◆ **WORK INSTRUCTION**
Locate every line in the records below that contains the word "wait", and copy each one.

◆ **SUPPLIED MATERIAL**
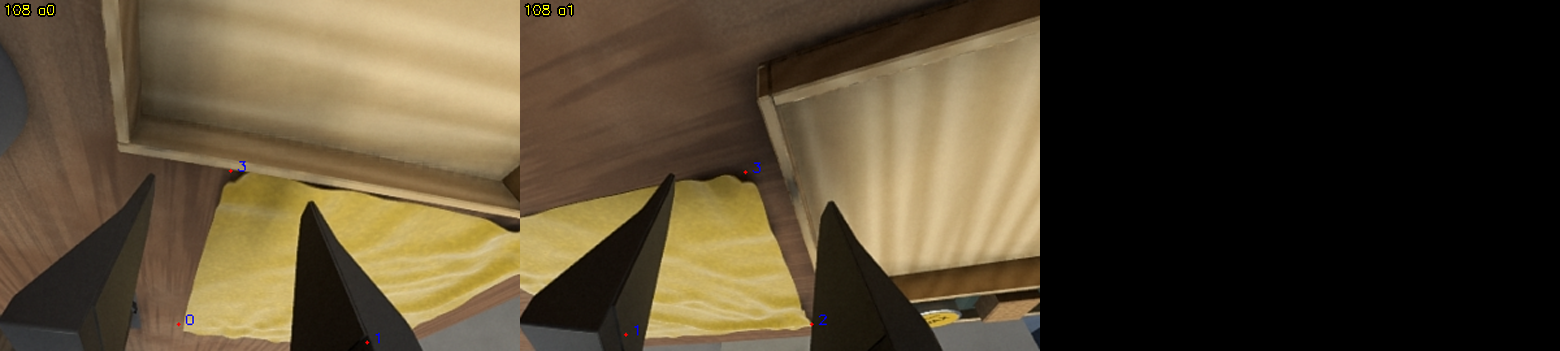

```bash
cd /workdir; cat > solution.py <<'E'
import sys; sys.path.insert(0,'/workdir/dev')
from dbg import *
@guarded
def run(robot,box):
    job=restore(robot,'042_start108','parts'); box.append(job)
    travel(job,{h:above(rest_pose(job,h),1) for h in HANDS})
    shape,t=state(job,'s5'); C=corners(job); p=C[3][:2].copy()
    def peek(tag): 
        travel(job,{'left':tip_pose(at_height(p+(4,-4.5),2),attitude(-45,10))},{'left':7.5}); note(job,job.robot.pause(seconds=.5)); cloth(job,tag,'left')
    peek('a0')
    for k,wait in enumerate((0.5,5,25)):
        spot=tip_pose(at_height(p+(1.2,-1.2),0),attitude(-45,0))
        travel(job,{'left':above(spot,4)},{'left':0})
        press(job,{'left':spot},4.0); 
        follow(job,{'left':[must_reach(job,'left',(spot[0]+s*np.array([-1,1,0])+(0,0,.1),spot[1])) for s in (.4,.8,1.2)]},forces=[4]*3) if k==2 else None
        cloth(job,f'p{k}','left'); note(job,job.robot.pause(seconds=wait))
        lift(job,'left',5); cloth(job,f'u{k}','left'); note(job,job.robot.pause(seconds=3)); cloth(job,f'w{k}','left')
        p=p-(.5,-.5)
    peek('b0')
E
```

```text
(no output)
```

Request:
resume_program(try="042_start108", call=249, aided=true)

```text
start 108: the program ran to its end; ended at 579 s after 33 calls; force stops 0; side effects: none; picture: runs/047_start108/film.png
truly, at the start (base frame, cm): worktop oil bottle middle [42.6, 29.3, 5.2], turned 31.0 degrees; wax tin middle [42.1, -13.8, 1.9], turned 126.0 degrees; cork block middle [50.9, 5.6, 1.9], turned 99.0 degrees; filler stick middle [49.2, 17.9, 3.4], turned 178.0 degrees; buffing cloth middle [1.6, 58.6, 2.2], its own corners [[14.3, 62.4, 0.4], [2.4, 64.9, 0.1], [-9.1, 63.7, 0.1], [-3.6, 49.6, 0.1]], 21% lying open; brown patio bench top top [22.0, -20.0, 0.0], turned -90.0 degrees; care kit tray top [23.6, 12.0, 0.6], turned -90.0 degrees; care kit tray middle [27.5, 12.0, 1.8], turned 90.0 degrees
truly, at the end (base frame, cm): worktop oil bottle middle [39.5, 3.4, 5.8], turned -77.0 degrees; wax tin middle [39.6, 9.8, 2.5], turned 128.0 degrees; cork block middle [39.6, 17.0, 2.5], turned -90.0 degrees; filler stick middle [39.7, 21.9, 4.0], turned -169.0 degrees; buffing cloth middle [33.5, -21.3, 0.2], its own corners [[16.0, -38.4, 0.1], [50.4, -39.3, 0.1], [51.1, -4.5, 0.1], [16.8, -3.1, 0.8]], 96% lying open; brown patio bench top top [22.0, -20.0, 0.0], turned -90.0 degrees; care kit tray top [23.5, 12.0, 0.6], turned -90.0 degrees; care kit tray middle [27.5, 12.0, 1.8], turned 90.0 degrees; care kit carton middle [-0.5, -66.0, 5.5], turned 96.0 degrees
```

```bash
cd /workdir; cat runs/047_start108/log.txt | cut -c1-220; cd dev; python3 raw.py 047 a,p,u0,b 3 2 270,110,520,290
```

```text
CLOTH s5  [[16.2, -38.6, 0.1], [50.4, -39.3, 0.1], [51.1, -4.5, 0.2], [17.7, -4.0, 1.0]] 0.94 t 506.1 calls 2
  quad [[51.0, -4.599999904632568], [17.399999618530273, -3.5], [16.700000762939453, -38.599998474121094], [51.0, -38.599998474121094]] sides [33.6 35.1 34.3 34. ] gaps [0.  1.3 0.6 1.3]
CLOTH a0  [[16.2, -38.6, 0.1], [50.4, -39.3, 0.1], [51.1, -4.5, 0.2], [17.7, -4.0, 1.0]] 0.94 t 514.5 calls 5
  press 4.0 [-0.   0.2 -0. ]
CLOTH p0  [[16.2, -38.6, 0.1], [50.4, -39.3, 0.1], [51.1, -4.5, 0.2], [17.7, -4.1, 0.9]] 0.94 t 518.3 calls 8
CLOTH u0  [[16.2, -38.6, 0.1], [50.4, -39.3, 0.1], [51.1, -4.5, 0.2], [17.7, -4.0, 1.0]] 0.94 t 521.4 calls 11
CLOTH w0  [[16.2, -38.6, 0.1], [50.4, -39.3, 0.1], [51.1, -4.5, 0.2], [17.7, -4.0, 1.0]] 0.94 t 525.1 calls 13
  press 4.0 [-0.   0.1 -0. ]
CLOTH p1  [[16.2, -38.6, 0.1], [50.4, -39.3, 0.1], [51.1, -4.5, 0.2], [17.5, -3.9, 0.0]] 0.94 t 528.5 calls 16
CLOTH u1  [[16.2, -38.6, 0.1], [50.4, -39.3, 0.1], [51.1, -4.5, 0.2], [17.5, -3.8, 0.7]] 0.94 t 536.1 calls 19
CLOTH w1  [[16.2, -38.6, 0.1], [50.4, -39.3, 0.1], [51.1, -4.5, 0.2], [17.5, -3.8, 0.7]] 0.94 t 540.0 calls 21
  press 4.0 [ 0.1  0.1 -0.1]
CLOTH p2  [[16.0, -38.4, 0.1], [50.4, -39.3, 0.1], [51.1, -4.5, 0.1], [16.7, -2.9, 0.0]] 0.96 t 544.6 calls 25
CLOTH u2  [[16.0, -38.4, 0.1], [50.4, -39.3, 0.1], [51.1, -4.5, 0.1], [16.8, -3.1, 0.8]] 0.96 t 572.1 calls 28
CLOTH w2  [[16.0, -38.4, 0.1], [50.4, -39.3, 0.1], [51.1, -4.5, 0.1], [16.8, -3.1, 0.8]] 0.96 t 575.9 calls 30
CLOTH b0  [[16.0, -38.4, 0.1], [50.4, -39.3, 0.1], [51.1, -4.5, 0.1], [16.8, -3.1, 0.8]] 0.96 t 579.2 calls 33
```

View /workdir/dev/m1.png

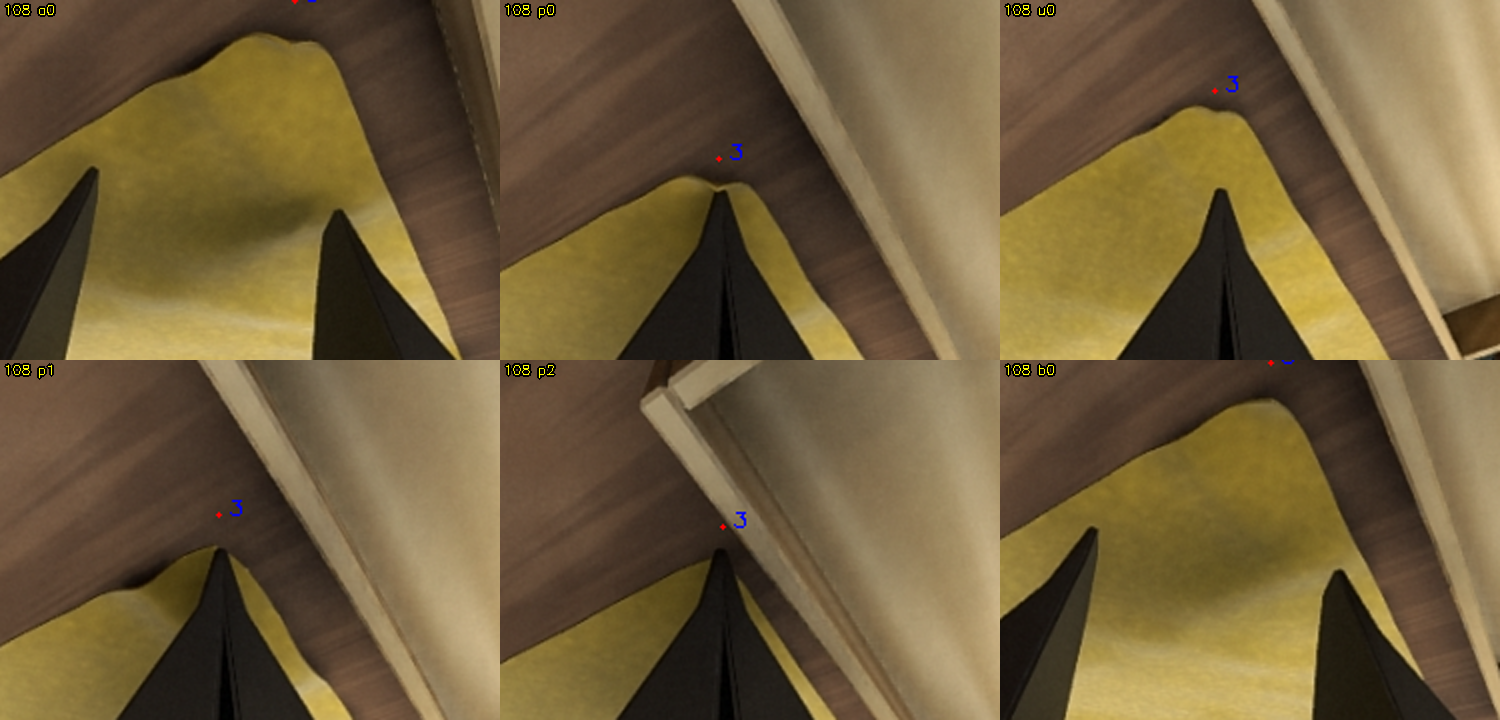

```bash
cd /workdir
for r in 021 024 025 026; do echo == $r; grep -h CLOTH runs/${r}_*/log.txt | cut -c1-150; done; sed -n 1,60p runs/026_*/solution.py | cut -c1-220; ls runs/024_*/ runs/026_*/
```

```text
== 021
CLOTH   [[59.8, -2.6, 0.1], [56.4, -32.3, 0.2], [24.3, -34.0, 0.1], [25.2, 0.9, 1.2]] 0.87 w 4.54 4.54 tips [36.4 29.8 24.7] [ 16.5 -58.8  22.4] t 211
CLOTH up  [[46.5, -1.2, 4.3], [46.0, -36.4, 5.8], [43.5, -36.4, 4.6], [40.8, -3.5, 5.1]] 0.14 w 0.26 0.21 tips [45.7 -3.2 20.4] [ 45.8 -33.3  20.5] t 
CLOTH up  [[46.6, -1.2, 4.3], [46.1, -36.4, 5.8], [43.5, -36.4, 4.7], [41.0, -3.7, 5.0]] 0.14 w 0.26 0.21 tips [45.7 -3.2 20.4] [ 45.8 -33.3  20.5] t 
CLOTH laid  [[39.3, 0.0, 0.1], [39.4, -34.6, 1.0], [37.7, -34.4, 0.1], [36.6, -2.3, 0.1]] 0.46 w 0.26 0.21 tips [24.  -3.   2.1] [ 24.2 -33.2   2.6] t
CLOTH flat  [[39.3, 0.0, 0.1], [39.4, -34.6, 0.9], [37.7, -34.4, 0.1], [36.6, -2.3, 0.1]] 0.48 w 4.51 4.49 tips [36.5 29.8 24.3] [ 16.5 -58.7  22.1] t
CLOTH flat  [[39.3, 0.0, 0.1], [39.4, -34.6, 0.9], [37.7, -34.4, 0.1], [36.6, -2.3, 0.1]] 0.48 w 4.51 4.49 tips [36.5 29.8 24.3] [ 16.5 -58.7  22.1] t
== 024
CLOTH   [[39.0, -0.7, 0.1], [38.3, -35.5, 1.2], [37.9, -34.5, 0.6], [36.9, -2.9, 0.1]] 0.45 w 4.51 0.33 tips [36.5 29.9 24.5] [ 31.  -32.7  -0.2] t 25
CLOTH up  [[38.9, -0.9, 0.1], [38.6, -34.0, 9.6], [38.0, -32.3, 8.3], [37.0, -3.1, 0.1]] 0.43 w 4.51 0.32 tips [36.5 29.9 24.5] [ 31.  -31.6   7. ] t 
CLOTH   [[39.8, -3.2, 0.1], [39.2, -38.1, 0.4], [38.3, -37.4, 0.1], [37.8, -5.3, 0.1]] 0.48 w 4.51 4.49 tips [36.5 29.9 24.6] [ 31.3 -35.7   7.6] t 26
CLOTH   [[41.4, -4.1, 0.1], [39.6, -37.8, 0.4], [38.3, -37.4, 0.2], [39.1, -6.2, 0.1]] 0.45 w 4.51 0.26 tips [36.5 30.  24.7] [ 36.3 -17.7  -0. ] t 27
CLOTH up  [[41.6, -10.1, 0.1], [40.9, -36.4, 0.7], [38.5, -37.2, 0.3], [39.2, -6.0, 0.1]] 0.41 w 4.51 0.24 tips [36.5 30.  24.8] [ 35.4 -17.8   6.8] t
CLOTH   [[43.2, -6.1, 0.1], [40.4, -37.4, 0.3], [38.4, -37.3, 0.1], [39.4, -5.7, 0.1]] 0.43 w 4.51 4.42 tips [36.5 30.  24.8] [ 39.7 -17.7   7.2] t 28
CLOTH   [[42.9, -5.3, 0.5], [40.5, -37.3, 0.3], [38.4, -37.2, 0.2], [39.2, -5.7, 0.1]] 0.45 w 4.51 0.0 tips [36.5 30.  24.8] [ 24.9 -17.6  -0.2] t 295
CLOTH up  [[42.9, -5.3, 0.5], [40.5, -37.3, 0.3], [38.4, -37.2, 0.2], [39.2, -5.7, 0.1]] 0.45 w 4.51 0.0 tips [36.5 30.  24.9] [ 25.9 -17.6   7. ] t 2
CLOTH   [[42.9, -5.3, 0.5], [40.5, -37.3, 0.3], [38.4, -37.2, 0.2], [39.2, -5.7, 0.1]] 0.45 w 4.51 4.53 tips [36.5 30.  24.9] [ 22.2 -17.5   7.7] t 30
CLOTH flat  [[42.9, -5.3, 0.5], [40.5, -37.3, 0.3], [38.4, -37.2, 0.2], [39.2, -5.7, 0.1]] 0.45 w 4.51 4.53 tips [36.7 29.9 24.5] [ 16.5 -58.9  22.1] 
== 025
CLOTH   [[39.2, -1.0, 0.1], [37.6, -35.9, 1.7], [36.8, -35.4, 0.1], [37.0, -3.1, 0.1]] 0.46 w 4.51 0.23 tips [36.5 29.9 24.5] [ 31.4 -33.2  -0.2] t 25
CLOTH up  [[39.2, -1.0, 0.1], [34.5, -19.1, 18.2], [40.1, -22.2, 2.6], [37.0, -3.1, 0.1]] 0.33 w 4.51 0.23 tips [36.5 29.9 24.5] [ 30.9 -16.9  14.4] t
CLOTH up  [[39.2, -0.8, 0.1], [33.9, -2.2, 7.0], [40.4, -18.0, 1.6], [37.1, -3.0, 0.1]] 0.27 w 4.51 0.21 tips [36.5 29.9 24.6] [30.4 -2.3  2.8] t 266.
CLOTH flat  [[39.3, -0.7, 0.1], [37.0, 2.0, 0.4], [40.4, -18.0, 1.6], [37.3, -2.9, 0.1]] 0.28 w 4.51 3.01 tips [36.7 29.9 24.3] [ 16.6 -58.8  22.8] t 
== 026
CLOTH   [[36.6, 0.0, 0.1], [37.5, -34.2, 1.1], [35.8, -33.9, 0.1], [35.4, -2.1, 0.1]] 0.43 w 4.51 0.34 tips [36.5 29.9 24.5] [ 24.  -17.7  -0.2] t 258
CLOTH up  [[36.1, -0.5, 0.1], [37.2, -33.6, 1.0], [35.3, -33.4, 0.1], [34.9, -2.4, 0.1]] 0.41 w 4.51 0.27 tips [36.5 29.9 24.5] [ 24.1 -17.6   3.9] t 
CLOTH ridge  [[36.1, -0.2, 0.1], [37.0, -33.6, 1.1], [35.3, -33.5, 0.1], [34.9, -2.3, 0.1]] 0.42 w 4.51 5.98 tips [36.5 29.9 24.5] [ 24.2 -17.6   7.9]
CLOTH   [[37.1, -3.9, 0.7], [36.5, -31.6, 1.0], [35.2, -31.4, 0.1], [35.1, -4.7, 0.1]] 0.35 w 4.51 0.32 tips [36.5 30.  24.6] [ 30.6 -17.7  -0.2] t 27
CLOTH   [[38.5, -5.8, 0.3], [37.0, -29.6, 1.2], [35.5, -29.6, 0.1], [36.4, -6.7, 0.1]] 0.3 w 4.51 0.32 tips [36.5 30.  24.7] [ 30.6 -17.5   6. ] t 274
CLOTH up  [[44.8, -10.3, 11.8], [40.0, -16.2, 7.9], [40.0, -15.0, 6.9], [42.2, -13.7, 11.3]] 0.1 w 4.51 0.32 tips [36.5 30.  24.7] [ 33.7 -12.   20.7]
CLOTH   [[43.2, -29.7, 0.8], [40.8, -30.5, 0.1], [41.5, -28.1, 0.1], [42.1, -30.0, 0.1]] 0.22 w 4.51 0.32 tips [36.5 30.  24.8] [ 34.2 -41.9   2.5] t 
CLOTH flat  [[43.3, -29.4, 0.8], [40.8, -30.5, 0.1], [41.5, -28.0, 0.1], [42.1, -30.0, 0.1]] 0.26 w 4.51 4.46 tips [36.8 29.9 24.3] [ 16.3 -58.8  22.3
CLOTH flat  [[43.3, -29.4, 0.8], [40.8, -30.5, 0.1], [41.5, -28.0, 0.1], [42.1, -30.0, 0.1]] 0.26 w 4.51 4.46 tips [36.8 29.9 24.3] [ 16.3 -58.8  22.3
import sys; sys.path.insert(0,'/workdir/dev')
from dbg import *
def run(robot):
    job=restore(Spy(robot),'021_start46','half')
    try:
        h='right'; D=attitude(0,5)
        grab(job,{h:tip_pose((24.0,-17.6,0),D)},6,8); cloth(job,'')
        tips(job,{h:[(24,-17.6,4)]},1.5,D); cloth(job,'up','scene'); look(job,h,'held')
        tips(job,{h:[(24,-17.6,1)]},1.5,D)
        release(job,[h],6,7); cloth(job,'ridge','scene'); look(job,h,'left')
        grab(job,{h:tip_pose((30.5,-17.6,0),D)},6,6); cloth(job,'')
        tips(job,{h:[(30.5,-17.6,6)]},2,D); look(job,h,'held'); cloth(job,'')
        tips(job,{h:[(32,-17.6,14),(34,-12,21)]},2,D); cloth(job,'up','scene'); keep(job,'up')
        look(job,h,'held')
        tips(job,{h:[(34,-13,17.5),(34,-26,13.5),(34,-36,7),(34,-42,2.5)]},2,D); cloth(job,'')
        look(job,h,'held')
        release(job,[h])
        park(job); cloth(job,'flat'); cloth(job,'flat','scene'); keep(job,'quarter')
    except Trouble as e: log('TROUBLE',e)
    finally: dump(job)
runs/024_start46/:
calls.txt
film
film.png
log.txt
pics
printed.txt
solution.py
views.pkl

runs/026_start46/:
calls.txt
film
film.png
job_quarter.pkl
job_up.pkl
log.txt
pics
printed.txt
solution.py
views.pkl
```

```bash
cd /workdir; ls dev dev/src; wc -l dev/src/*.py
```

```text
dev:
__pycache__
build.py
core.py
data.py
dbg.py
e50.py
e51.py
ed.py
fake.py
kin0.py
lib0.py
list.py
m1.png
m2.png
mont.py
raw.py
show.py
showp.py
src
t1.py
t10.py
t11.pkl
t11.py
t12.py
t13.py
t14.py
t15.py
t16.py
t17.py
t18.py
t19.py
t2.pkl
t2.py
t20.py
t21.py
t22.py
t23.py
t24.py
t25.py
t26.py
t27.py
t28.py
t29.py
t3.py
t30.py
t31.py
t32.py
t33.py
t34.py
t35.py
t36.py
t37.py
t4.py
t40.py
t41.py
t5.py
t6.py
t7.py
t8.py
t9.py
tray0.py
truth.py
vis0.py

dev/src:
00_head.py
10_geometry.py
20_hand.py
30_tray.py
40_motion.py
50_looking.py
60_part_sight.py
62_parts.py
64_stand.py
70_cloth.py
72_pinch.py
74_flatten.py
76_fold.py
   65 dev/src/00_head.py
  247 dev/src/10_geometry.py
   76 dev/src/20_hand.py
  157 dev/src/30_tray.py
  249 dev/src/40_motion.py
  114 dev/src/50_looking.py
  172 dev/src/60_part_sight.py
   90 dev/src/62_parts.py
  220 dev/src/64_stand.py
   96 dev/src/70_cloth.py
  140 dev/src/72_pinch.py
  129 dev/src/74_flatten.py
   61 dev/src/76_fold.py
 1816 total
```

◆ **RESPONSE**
    for k,wait in enumerate((0.5,5,25)):
        cloth(job,f'p{k}','left'); note(job,job.robot.pause(seconds=wait))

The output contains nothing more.